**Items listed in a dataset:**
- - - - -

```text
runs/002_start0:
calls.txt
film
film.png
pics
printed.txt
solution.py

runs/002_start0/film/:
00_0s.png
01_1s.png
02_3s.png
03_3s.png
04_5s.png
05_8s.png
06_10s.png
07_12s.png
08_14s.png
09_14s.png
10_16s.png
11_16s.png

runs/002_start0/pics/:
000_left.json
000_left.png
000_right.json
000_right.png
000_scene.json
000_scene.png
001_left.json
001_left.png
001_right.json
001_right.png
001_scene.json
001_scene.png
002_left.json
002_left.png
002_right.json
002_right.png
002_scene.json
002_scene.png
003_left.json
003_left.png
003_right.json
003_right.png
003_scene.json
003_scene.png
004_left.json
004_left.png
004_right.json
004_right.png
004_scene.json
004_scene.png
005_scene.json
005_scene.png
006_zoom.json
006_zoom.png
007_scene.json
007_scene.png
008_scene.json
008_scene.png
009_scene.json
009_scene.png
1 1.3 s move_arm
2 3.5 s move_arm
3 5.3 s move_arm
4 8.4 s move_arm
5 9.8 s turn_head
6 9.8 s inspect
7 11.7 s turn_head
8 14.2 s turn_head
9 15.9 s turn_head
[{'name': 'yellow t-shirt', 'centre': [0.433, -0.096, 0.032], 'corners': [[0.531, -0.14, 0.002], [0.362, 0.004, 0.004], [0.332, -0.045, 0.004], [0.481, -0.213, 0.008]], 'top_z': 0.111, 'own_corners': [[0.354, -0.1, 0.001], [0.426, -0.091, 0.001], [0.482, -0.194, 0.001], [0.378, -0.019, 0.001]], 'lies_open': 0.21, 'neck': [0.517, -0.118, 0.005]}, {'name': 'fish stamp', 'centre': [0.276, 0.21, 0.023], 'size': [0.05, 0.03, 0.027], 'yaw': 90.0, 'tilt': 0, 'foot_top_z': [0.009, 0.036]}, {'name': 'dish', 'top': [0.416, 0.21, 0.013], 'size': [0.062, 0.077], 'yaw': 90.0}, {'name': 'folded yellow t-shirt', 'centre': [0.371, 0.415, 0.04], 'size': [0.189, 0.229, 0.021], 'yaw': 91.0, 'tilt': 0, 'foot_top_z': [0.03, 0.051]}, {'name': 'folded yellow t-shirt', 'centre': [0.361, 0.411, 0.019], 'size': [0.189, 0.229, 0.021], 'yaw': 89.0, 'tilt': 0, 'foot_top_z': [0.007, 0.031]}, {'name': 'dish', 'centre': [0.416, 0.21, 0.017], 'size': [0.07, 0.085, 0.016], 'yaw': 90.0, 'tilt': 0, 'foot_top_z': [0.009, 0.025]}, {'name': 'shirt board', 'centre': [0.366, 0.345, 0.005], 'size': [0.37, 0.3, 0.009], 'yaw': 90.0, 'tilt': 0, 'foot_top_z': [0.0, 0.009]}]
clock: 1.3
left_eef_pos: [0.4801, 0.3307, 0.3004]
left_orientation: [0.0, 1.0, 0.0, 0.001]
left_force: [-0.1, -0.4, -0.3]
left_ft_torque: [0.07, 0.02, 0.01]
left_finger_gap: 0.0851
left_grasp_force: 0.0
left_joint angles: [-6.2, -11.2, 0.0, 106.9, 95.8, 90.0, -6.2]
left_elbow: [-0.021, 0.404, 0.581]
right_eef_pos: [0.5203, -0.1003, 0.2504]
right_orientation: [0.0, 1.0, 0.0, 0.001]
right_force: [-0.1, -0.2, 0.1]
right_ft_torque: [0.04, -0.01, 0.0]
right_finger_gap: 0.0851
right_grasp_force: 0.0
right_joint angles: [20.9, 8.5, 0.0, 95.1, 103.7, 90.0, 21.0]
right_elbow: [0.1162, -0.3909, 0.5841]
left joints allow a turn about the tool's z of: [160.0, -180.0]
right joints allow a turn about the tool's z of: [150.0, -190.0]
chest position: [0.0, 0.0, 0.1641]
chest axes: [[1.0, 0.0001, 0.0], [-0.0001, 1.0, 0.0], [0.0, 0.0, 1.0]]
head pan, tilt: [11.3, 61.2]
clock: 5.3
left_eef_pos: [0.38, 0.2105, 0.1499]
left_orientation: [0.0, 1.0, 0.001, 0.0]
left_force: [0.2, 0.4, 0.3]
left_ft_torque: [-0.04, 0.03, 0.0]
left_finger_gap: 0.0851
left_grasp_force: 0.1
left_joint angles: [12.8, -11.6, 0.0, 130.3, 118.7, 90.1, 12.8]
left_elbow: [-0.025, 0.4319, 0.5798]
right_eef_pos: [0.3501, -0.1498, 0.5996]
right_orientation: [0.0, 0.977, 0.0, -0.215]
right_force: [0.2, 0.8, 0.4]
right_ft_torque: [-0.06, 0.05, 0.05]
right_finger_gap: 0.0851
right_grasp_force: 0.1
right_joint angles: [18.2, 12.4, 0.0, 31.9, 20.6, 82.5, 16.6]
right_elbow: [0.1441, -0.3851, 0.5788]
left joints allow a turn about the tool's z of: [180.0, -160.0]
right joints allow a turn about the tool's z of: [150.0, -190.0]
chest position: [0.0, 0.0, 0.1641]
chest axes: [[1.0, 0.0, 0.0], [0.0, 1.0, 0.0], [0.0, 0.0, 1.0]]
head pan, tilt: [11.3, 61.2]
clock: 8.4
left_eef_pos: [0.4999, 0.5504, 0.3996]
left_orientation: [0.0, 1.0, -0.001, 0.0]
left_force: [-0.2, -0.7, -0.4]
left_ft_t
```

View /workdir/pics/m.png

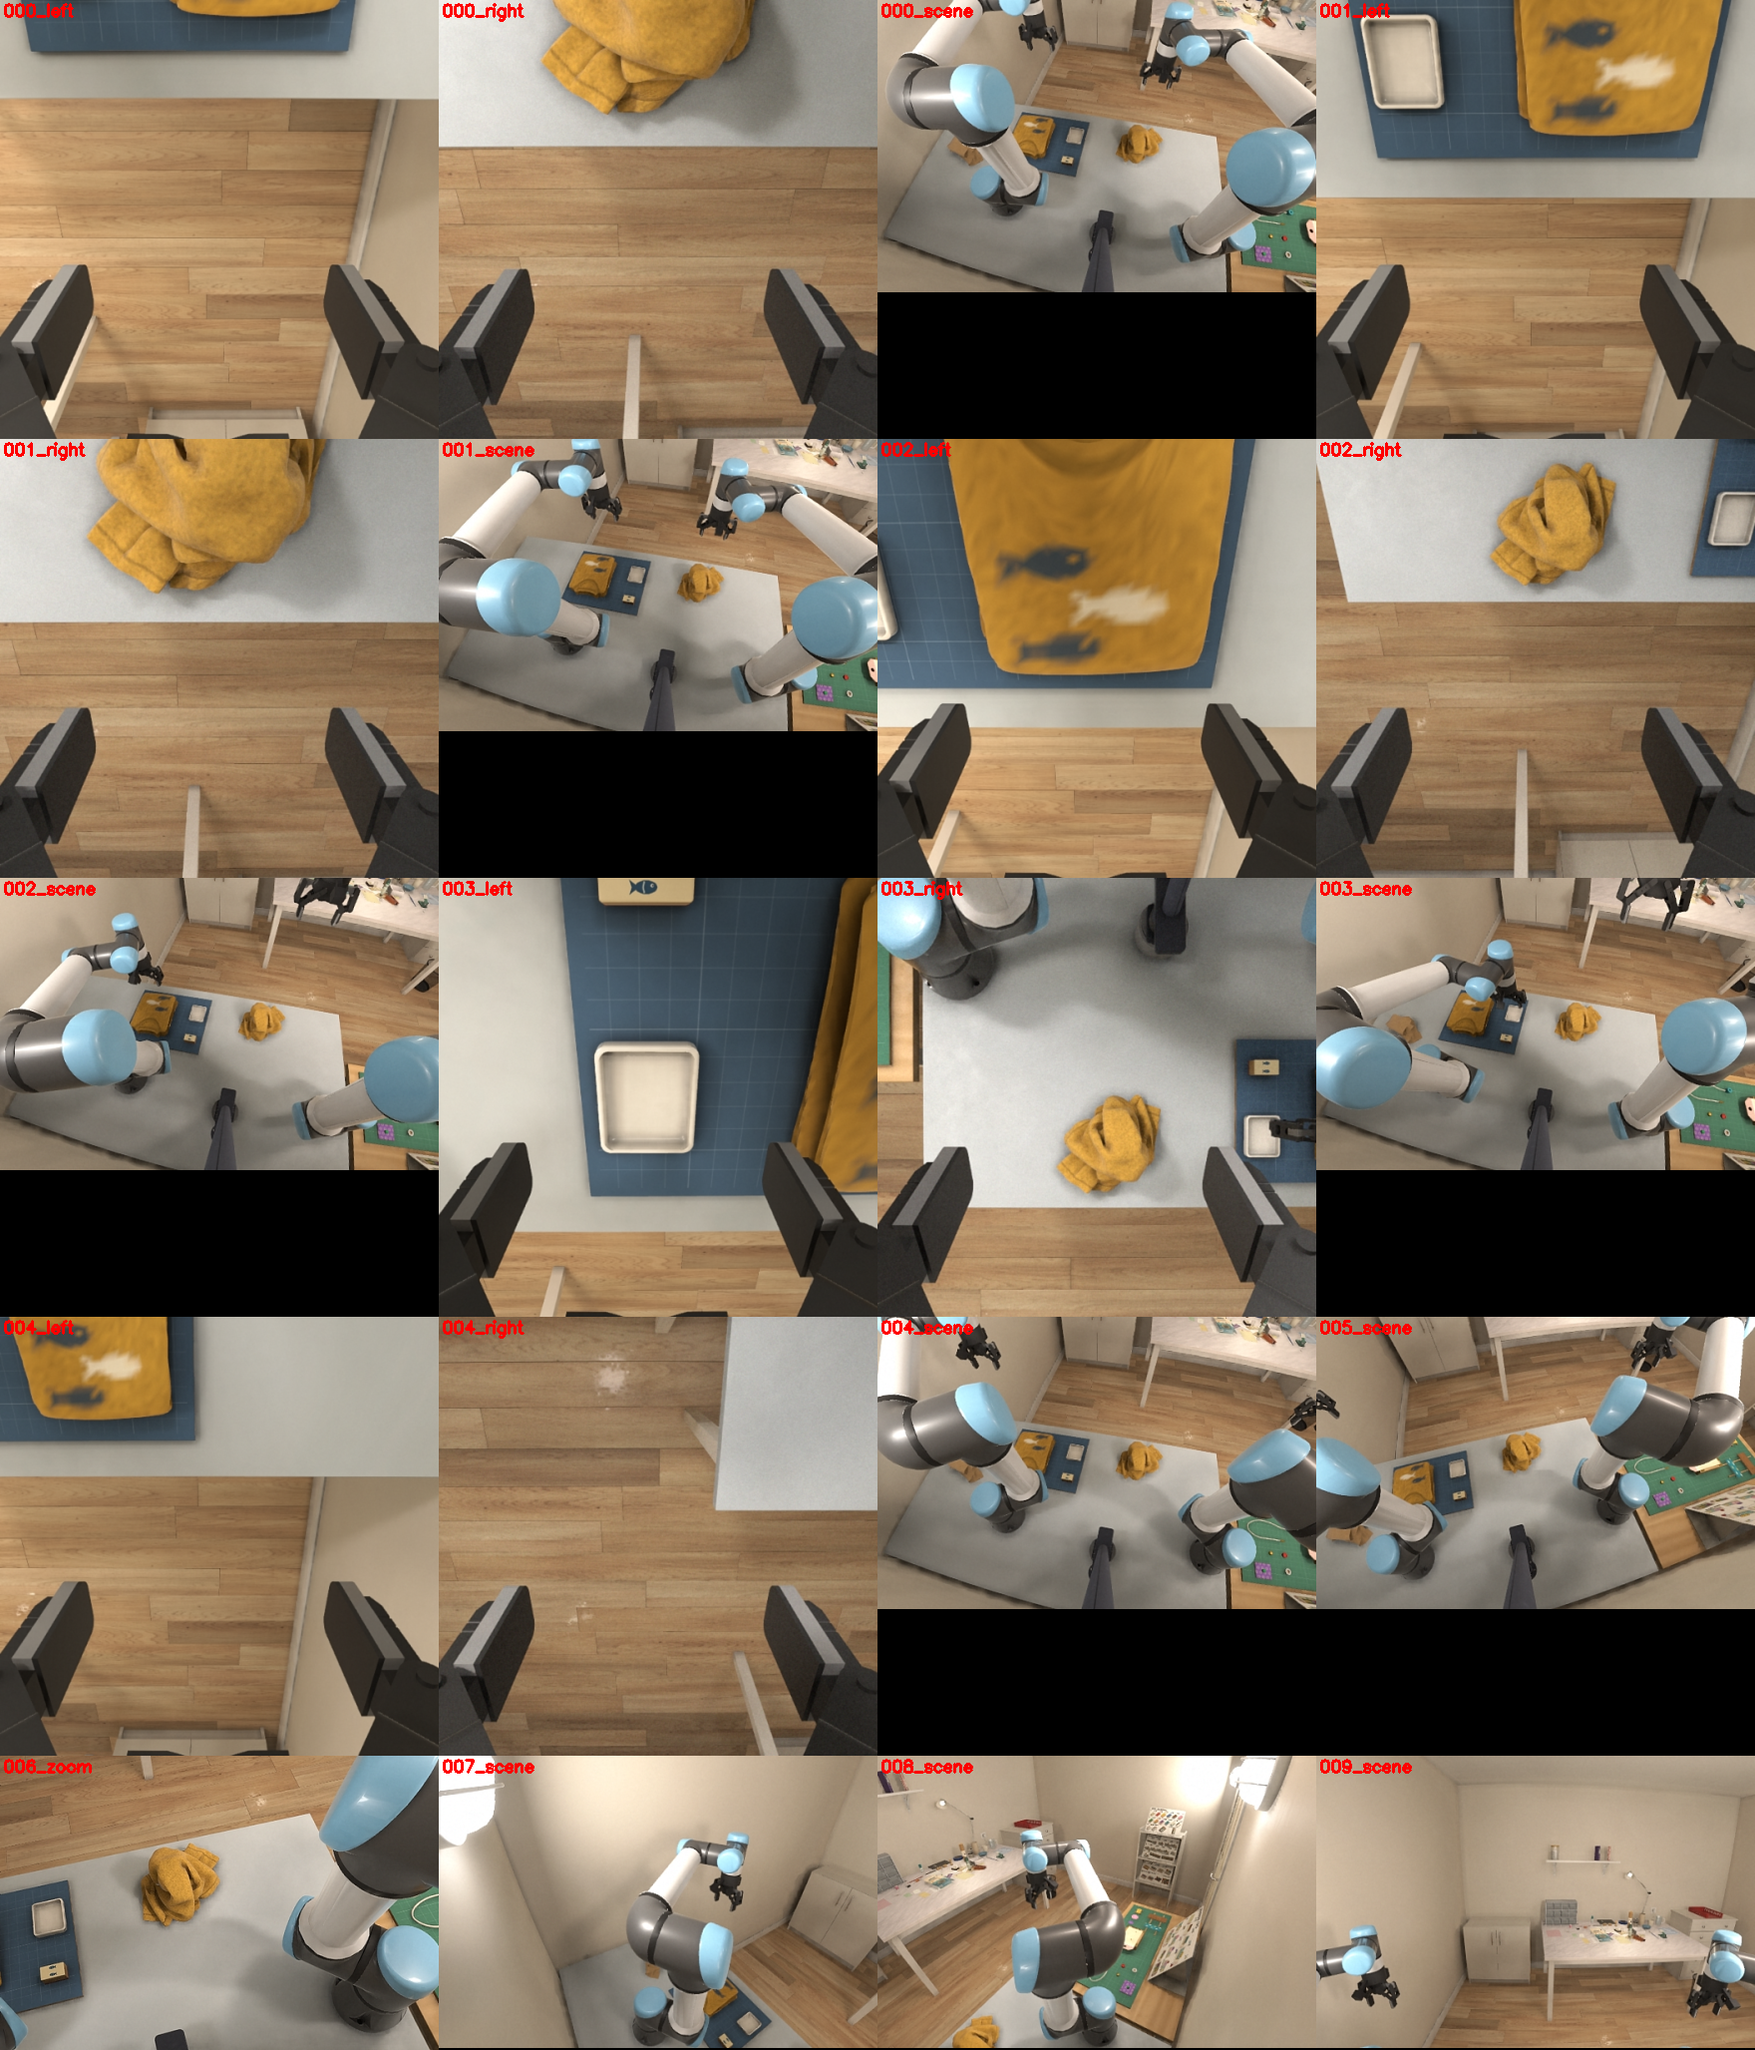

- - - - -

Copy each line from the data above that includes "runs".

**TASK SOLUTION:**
runs/002_start0:
runs/002_start0/film/:
runs/002_start0/pics/:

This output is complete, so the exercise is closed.